[Use of antidepressants: pharmacokinetic basis (author's transl)].

It is evident from a number of studies that "antidepressants" may be effective in the treatment of various depressive disorders, but also that failures are quite common. The reasons are manifold, but an important source of variation is the pharmacokinetics of these drugs. An adequate concentration of the drug at the cerebral receptors is a reasonable prerequisite for success.
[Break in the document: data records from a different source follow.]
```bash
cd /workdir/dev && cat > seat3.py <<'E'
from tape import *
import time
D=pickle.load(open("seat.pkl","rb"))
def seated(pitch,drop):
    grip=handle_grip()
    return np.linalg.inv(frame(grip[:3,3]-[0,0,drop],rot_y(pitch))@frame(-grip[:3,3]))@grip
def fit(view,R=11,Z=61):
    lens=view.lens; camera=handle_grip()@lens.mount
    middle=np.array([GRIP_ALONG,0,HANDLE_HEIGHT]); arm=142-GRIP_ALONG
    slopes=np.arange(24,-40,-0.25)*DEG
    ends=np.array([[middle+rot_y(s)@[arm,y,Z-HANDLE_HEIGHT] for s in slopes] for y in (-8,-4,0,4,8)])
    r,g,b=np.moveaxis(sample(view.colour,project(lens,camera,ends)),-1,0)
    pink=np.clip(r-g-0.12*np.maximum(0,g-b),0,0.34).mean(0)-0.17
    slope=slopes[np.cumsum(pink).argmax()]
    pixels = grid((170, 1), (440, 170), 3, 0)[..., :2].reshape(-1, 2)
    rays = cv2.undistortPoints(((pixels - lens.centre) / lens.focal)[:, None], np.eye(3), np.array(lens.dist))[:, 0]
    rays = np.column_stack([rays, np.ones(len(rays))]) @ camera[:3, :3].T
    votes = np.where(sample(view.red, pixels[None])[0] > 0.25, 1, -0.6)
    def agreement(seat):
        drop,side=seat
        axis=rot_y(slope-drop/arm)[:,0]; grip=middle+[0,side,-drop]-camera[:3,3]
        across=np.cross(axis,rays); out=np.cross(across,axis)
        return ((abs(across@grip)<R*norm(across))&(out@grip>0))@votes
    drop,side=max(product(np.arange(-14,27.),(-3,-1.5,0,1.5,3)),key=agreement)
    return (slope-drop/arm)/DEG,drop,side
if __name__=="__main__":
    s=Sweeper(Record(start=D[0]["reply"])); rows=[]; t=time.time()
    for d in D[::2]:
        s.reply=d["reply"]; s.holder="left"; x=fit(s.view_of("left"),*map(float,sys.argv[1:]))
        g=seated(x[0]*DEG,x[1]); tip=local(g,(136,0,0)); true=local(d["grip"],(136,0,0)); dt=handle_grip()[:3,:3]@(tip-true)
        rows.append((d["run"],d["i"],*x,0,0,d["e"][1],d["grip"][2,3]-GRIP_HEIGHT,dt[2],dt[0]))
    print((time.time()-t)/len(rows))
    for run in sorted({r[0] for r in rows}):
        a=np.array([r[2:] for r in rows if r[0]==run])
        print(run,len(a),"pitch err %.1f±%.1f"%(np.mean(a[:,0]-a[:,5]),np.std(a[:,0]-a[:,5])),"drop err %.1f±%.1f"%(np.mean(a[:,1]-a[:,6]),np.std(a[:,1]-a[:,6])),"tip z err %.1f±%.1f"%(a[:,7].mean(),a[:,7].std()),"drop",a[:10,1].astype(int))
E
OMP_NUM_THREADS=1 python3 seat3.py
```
This concentration is likely to be reflected by the plasma level of the drug that may display great variations in different individuals receiving the same dosage, mainly due to variations in drug metabolism. The metabolism of the drug depends both on genetic factors and on induction by other drugs such as barbiturates. Whereas most side effects have a fairly simple, linear relation to the blood level, this does not hold true for all drugs as regards their therapeutic effect. Nortriptyline and possibly also mianserin show a curvilinear relation between level and therapeutic outcome. The effect is optimal within a certain concentration range, worse with both lower and with higher concentration. Monitoring treatment by means of measuring blood concentration may thus be desirable in certain situations. -With dimethylated drugs the effects may be complicated if the drug itself and some metabolite act on different transmittor systems. This holds true for, e.g., chlorimipramine and zimelidine. However, the clinical implications are still obscure.